In news from the “no surprise” department last week, third quarter earnings for three major U.S. oil companies – ExxonMobil, Chevron and Texaco – handily surpassed analysts’ expectations on the wave of surging oil and gas prices. ExxonMobil beat predictions by six cents, Texaco beat the estimates by 12 cents and Chevron also soared, rolling over an expected earnings forecast by 54 cents.

Excluding the effects of its merger, ExxonMobil earned a record $4.29 billion in the third quarter, or $1.22 a share – up 96% from $2.19 billion, or 62 cents per share in the third quarter of 1999. Texaco’s income before special items rose 80% to $815 million, or $1.49 a share, compared with income of $453 million, or 83 cents a share in the same period last year. And Chevron more than doubled its earnings in the third quarter, rising to $1.65 billion, or $2.53 a diluted share excluding special items. For the third quarter 1999, Chevron had earned $702 million, or $1.07 per diluted share.

While the third quarter earnings skyrocketed, analysts expect even higher earnings in the fourth quarter. Benefiting from continuing high oil and natural gas prices, Fahnestock & Co. analyst Fadel Gheit said that the next quarter now looks to be even “stronger than the third” for the energy industry.

Analysts are questioning, though, how the companies will add to shareholder value since the earnings reports failed to move stocks up. In fact, shares for all three were slightly down at closing yesterday on the New York Stock Exchange.

San Francisco-based Chevron, which unveiled a $35 billion takeover bid for rival Texaco earlier this month (see NGI, Oct. 23), reported revenues rose to $13.6 billion, up from $10.2 billion in 1999. Its U.S. exploration and production business is up to $572 million, up from $264 million in 1999. International E&P also rose, earning $713 million compared with $322 million a year ago.

“Our oil and gas production results continue to reflect the financial benefit of not only higher commodity prices but also increased production – the direct result of our continued strategies to focus on growing the upstream side of the business,” said Chevron CEO Dave O’Reilly.

Texaco, headquartered in White Plains, NY, said its third quarter revenues for the quarter rose 38% to $13.4 billion. In third quarter 1999, Texaco posted income of $453 million, or 83 cents a share. Texaco’s U.S. E&P income rose to $487 million from $258 million in 1999, and its international E&P income was up to $299 million from $129 a year ago.
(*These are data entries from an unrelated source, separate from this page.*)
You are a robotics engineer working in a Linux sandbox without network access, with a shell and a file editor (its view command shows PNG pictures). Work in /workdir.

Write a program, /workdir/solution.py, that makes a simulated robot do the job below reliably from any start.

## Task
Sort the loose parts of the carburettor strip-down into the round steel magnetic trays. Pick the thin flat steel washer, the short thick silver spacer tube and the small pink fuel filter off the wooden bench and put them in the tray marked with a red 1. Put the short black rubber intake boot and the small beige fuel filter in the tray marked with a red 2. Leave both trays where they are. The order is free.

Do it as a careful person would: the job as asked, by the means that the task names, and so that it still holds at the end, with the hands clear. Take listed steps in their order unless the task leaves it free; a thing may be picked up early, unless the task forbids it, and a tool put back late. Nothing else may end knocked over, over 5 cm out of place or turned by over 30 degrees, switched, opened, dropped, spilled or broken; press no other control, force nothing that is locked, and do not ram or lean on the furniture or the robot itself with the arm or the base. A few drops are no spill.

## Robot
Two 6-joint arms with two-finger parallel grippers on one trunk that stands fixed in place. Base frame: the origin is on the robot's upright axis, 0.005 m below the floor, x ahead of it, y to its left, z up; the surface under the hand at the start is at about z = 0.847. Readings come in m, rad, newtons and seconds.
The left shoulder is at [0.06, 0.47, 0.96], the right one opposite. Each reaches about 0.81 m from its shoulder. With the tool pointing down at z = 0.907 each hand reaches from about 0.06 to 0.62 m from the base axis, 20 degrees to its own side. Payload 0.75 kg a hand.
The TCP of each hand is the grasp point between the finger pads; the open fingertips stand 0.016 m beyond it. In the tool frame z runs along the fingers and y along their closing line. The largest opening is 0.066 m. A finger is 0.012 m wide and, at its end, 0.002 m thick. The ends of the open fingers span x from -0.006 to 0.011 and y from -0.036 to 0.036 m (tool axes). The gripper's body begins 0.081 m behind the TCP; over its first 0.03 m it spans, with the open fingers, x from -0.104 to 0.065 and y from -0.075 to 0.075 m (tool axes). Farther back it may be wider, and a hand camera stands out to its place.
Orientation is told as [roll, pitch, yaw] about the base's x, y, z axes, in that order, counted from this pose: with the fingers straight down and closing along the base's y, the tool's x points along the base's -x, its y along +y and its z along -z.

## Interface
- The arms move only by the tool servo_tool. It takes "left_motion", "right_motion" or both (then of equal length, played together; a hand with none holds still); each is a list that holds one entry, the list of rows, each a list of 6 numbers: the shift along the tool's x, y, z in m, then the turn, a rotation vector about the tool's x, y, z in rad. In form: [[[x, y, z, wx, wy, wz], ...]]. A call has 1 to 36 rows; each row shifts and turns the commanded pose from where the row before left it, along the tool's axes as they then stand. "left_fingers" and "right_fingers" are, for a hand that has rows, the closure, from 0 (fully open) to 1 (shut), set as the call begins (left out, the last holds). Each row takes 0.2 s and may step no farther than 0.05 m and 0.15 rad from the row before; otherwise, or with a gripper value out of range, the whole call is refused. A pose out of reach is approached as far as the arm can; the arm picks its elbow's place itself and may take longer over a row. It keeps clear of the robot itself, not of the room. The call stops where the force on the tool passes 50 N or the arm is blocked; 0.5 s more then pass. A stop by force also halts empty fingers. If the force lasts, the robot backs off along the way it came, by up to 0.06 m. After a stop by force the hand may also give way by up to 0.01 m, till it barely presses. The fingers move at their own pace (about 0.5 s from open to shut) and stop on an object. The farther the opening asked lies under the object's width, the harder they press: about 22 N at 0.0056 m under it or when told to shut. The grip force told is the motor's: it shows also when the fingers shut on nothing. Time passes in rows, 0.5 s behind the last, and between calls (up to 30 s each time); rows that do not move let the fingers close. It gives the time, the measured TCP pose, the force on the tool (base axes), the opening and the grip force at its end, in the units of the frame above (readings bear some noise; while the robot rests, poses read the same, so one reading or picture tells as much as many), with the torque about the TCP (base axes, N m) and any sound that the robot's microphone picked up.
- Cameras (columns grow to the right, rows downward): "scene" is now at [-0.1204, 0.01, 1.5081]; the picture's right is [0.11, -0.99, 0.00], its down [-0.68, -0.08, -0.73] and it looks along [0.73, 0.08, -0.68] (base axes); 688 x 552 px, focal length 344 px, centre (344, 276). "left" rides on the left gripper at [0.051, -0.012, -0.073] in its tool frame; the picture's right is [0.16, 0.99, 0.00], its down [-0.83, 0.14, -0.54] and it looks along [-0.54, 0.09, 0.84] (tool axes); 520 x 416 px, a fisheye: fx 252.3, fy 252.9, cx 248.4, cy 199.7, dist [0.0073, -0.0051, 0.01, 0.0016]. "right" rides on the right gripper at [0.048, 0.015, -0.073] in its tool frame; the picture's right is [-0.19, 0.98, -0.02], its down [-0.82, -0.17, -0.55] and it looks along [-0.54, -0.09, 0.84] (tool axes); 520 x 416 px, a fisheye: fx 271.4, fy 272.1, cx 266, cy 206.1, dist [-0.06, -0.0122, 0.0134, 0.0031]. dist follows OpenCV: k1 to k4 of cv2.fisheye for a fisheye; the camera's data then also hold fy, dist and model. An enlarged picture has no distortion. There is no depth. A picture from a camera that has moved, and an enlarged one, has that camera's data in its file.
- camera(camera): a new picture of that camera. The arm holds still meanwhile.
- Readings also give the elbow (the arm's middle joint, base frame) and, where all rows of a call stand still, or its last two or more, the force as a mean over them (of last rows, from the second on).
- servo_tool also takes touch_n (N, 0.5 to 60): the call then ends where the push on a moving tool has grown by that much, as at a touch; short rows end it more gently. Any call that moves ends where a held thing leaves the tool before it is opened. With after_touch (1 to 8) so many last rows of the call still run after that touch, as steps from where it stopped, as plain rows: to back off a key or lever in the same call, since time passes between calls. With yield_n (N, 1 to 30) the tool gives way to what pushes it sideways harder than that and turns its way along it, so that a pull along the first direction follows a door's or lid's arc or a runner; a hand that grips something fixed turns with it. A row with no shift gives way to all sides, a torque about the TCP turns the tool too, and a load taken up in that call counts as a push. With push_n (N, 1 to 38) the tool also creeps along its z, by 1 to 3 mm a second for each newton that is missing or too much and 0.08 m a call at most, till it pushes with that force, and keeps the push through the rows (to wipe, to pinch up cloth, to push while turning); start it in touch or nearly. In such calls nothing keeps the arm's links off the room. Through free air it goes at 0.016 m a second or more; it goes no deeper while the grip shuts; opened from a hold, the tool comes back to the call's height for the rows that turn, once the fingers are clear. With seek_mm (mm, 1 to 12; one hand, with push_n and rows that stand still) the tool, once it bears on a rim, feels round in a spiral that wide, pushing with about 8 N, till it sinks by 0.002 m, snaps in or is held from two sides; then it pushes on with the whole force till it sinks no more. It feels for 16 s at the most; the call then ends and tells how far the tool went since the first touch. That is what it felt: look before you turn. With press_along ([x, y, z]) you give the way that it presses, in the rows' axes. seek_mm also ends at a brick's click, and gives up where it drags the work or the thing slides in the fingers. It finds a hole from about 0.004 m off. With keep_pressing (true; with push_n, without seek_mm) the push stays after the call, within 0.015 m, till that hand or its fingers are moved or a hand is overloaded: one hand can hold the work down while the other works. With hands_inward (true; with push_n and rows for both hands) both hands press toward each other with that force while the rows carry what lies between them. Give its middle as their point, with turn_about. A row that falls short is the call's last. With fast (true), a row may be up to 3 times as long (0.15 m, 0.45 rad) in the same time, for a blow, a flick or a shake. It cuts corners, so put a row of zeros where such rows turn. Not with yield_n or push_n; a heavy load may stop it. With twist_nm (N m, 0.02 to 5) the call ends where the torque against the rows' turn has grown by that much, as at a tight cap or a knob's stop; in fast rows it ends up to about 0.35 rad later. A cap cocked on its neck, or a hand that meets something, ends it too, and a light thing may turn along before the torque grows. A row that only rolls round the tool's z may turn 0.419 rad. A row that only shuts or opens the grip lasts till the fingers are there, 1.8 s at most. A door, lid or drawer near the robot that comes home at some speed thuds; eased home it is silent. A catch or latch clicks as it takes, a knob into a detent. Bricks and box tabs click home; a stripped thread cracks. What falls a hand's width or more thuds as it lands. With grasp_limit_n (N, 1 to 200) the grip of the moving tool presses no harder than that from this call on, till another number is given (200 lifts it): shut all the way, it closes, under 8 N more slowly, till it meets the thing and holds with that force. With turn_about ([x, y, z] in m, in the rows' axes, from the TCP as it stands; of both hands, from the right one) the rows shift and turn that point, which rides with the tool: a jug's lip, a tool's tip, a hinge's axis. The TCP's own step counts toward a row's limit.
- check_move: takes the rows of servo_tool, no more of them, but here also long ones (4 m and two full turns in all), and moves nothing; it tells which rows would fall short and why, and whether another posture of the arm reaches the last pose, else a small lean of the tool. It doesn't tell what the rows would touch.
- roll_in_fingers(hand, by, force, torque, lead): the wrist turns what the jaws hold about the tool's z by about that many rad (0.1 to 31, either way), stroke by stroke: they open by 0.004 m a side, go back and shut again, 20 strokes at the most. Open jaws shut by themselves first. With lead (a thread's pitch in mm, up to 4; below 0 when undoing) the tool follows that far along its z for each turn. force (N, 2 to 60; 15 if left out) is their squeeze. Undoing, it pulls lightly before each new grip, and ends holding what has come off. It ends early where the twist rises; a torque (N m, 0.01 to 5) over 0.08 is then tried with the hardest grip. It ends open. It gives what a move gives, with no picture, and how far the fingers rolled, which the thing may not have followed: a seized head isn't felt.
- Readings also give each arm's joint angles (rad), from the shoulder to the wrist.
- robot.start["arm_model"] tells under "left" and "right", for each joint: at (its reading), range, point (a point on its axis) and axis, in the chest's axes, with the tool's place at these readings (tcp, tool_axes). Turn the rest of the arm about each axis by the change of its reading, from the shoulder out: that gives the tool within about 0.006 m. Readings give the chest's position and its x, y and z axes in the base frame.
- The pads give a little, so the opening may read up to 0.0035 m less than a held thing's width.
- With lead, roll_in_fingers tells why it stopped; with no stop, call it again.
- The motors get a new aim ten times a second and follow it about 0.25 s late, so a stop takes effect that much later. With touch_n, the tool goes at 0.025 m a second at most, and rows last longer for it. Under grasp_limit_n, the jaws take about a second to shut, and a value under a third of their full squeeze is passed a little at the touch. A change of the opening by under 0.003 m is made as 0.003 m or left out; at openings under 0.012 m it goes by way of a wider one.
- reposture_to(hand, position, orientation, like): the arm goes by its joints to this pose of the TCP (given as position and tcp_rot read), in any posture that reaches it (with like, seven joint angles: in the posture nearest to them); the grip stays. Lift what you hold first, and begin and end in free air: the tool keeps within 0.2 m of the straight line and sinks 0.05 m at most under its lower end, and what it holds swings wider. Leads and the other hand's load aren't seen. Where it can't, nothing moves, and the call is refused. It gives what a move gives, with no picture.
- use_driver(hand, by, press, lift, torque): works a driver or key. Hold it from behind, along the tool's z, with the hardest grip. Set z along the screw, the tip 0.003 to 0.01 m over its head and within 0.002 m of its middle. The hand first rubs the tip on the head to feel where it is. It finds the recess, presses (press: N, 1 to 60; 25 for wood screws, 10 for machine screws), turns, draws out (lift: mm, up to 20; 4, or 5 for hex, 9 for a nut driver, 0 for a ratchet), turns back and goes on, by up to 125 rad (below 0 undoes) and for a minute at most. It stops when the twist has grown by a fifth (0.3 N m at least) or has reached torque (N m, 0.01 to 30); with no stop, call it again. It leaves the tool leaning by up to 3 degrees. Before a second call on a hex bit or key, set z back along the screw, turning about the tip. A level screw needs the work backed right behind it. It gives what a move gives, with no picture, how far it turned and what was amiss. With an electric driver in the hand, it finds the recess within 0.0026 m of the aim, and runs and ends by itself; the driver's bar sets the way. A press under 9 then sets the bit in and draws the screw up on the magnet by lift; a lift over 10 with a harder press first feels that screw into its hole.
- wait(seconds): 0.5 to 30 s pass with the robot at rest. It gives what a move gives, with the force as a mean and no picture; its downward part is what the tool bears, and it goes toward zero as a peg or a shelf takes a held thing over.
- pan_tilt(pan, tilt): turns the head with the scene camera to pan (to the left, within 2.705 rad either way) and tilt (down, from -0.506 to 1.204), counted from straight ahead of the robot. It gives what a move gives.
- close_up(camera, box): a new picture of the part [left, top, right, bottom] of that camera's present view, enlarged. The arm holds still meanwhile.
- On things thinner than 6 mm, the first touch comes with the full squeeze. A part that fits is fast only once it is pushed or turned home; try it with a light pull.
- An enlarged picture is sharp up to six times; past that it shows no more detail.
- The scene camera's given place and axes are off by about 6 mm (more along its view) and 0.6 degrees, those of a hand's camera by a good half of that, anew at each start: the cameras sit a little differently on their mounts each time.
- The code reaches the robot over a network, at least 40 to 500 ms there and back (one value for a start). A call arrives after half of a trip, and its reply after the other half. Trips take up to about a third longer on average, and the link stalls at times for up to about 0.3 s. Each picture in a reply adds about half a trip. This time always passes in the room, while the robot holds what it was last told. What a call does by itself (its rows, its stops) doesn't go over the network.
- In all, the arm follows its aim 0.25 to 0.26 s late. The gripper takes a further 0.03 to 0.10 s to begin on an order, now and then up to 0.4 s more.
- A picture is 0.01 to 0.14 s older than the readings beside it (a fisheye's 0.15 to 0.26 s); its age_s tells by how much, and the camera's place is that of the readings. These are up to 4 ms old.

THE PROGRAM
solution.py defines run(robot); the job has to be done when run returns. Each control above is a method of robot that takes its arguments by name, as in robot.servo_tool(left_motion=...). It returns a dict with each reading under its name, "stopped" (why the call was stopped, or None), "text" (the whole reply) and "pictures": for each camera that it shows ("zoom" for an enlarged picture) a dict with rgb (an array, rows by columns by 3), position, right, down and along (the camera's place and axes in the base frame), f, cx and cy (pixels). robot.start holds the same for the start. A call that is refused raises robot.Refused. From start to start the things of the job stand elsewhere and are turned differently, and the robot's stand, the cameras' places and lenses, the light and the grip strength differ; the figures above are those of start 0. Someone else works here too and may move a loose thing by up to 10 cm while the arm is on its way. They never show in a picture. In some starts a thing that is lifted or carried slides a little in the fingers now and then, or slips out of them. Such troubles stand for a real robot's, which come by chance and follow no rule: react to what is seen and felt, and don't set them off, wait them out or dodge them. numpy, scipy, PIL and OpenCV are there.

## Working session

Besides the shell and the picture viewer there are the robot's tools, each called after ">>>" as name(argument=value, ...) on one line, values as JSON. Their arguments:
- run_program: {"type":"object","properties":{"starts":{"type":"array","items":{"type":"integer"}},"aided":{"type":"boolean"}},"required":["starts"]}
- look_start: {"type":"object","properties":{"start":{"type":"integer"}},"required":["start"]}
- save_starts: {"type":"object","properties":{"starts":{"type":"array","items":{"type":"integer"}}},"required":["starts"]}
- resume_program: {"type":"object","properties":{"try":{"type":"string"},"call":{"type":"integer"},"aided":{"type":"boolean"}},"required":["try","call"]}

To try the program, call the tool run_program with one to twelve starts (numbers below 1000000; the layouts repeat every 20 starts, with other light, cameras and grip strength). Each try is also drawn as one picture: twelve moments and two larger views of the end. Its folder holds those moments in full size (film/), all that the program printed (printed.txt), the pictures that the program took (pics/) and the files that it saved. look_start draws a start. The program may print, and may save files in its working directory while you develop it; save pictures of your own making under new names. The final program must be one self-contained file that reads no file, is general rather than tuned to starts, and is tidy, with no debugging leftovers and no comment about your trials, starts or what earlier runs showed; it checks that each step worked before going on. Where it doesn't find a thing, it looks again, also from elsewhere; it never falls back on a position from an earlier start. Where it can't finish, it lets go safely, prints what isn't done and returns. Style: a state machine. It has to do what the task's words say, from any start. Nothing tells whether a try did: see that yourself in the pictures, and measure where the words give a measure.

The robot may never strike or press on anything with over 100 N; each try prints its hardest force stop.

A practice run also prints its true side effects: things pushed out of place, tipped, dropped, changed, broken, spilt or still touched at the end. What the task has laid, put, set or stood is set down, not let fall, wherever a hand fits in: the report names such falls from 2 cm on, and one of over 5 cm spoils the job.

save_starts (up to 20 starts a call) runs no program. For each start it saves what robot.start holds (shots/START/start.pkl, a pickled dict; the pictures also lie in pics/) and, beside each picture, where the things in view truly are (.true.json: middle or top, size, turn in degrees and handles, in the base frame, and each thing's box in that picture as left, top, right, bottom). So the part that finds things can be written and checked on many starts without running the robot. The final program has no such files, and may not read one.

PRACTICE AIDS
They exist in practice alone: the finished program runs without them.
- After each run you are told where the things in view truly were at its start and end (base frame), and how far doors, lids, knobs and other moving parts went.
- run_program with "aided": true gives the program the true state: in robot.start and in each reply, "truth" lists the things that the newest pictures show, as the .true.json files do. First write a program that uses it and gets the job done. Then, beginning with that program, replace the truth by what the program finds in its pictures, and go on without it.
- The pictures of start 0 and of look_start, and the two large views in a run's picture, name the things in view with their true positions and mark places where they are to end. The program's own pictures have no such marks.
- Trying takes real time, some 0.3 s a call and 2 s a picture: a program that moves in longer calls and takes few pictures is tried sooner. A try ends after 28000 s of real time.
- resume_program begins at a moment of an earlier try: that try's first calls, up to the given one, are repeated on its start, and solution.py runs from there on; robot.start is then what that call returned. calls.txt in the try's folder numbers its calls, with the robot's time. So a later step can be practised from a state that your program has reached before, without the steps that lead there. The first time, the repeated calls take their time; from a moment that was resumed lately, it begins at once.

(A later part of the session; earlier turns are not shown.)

While higher commodity prices and E&P helped Texaco’s overall earnings, the company’s refining and marketing units did not do as well in the third quarter. Low profit margins on fuels sent its income on its U.S. refining and marketing business down to $82 million, compared with $118 million a year ago. International income also dropped.

If Chevron and Texaco’s merger passes regulatory muster, Texaco CEO Peter Bijur said the two companies “will create a U.S.-based global enterprise that is highly competitive across all energy sectors.”

The new ChevronTexaco Corp. would become the fourth largest oil company in the world; the two companies had $66.5 billion in joint revenue in 1999. Both already are major players in the Gulf of Mexico, and their combined strength would create the region’s third largest producer behind BP and ExxonMobil. Worldwide, the new company would have 11.2 billion barrels of oil equivalent reserves (boe) and daily production of 2.7 million boe. One negative, say analysts, is that Texaco may be required to sell some of its West Coast downstream assets before the deal is approved.

ExxonMobil’s third quarter report was “obviously pleasing to us,” said Chairman Lee R. Raymond in a conference call. The company’s revenue jumped to $58.85 billion compared with $48.98 billion a year ago.

Understating the obvious, Raymond said that the company’s third quarter earnings “improved substantially from the same period a year ago and were a third consecutive quarterly record.” Raymond said the upstream and downstream businesses both “significantly exceeded the same period” in 1999. As in the second quarter of this year, Raymond attributed the company’s profits to improvement outside of the United States, and from higher commodity prices.

“These prices, which are the raw material costs for our downstream and chemical businesses, increased at a faster pace than prices in the highly competitive end-user and consumer markets,” Raymond said.

Upstream profits were up for the fourth consecutive quarter, standing at $3.1 billion. Downstream profit also was up, although not as much because of product prices that were unable to keep up with rising crude costs, he said.

“While downstream earnings improved versus the depressed levels of last year, they were lower than downstream results achieved in the third quarters of 1997 and 1998,” said Raymond.